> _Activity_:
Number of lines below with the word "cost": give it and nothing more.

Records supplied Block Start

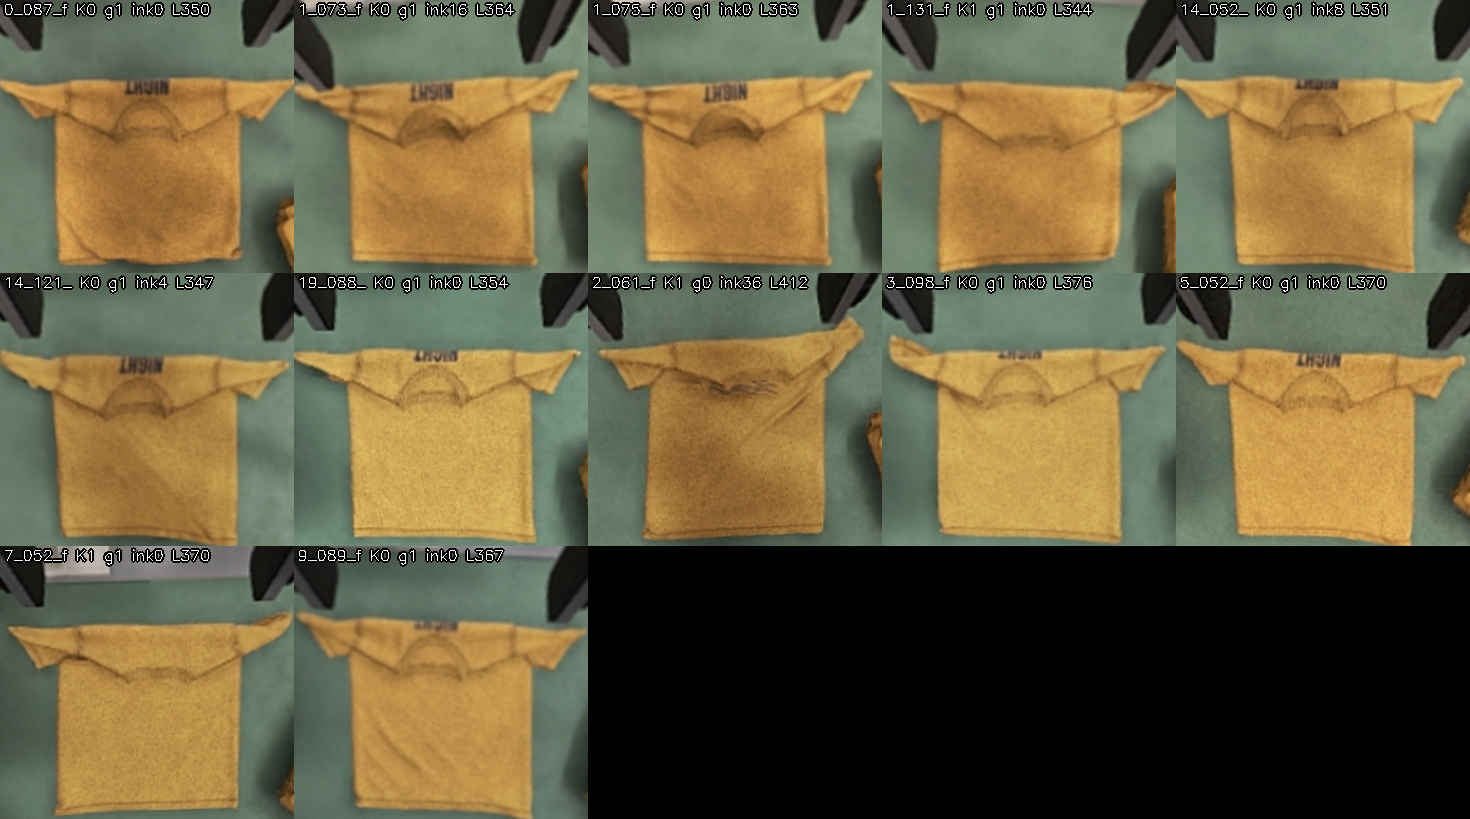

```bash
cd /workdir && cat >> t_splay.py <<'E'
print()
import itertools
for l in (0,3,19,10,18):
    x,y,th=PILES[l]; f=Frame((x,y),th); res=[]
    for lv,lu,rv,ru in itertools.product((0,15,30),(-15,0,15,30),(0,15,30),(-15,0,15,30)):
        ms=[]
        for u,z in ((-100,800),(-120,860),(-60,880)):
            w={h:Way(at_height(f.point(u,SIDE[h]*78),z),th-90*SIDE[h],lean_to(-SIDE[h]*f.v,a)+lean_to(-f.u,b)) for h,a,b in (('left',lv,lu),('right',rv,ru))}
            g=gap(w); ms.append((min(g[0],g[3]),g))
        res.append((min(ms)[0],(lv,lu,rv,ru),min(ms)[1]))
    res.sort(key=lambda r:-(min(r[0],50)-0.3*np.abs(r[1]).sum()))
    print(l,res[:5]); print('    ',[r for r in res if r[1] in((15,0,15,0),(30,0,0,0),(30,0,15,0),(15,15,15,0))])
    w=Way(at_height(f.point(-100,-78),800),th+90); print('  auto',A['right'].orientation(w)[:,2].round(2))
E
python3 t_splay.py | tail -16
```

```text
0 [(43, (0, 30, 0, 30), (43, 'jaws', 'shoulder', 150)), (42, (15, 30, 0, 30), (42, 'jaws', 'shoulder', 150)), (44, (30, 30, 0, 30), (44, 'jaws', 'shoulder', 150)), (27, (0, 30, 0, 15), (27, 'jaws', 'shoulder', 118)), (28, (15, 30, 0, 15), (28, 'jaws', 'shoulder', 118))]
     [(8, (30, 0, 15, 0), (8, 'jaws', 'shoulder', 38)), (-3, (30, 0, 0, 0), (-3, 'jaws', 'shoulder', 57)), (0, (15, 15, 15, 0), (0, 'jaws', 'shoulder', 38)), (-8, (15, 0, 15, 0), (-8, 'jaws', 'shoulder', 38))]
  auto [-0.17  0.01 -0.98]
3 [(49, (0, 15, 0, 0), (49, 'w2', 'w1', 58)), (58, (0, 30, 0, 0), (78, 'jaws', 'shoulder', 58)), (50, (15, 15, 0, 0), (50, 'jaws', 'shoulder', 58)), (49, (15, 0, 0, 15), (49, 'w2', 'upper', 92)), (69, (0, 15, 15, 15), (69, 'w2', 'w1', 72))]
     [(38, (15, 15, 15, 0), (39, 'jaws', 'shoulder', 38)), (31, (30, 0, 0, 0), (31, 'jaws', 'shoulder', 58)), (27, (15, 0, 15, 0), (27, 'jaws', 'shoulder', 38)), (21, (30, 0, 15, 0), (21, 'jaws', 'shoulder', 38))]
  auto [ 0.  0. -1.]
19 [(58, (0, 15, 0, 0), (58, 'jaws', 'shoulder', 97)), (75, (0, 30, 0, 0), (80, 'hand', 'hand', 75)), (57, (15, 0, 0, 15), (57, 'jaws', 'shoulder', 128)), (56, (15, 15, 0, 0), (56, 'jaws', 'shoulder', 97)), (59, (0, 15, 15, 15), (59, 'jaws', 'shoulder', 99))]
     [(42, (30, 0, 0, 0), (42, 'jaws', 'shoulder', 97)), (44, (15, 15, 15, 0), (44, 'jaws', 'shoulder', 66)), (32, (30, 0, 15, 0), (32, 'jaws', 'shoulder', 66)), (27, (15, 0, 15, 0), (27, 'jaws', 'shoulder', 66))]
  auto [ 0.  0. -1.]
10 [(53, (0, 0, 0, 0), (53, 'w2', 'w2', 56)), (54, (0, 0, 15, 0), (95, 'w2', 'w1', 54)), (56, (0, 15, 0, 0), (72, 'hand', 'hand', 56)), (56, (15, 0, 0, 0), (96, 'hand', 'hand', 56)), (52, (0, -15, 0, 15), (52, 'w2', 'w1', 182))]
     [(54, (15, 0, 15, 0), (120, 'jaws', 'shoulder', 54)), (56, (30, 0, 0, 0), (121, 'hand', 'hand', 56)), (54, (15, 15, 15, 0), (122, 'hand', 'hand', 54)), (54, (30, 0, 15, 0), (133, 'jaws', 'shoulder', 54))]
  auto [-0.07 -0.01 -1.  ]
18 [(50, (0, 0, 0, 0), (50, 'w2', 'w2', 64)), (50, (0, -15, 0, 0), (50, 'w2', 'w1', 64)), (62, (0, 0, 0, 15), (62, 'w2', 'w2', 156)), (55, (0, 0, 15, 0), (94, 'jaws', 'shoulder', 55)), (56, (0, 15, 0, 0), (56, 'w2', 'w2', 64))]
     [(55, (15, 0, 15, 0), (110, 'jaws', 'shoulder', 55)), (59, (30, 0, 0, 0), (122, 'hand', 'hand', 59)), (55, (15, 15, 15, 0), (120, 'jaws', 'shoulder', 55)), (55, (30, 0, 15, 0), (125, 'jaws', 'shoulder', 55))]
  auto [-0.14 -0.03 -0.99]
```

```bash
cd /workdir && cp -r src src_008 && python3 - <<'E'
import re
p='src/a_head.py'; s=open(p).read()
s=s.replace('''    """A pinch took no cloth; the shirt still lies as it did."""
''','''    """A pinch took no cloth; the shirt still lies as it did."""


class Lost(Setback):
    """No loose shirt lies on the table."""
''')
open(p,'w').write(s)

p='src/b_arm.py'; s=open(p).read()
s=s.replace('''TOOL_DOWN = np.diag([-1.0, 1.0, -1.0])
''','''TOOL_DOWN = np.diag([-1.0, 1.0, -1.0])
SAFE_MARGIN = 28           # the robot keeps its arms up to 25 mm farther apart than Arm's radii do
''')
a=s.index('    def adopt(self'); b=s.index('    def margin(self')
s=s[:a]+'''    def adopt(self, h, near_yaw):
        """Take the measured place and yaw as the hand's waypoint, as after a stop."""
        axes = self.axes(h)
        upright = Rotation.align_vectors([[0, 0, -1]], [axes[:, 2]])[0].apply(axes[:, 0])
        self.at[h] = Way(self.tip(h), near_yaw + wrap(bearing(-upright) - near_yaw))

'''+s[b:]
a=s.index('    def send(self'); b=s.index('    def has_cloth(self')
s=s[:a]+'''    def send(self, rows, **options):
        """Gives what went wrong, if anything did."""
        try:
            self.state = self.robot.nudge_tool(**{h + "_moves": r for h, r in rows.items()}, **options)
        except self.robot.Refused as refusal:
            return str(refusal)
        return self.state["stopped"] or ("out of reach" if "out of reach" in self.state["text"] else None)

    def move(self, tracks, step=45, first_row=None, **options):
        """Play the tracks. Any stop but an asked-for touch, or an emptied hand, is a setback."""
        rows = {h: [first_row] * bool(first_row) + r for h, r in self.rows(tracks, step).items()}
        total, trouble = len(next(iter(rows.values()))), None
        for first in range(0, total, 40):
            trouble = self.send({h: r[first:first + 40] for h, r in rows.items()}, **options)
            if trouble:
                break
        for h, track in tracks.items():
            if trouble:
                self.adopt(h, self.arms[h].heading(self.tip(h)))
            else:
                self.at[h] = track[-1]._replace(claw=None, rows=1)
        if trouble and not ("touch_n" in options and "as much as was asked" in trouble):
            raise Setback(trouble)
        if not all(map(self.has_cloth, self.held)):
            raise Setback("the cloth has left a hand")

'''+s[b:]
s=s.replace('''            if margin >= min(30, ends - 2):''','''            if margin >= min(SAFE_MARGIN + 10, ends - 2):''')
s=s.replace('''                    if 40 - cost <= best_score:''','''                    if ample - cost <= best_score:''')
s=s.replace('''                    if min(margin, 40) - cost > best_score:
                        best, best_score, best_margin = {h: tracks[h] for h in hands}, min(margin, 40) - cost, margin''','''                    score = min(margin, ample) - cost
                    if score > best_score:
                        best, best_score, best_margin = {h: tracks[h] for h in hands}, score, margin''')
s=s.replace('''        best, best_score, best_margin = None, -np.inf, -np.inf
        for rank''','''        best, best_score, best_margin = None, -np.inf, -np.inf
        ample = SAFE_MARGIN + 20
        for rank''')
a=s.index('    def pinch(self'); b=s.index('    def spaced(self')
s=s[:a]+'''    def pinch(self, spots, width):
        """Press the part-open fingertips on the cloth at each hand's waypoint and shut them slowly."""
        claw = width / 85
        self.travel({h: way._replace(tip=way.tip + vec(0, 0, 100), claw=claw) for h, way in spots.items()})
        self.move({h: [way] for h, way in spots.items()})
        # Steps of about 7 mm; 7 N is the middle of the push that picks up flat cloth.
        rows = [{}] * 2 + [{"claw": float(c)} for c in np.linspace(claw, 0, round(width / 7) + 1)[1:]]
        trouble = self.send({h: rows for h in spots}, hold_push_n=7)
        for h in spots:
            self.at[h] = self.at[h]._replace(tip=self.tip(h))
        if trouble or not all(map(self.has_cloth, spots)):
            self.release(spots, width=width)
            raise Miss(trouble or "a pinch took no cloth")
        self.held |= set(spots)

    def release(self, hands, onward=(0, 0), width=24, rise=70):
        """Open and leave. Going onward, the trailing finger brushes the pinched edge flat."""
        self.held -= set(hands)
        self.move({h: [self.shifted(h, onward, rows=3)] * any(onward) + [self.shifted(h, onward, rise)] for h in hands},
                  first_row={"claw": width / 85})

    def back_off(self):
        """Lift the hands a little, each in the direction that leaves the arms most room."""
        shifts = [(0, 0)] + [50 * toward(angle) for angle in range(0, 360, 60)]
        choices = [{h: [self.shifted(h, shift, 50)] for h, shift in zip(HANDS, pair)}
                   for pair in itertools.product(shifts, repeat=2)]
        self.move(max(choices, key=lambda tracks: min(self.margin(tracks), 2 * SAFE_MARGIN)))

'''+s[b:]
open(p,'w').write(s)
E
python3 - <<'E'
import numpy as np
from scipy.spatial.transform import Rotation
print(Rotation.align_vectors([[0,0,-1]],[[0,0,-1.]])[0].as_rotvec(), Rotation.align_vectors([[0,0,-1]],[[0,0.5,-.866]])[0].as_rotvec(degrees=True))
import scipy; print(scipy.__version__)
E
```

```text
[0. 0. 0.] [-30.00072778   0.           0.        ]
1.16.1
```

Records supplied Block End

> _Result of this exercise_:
3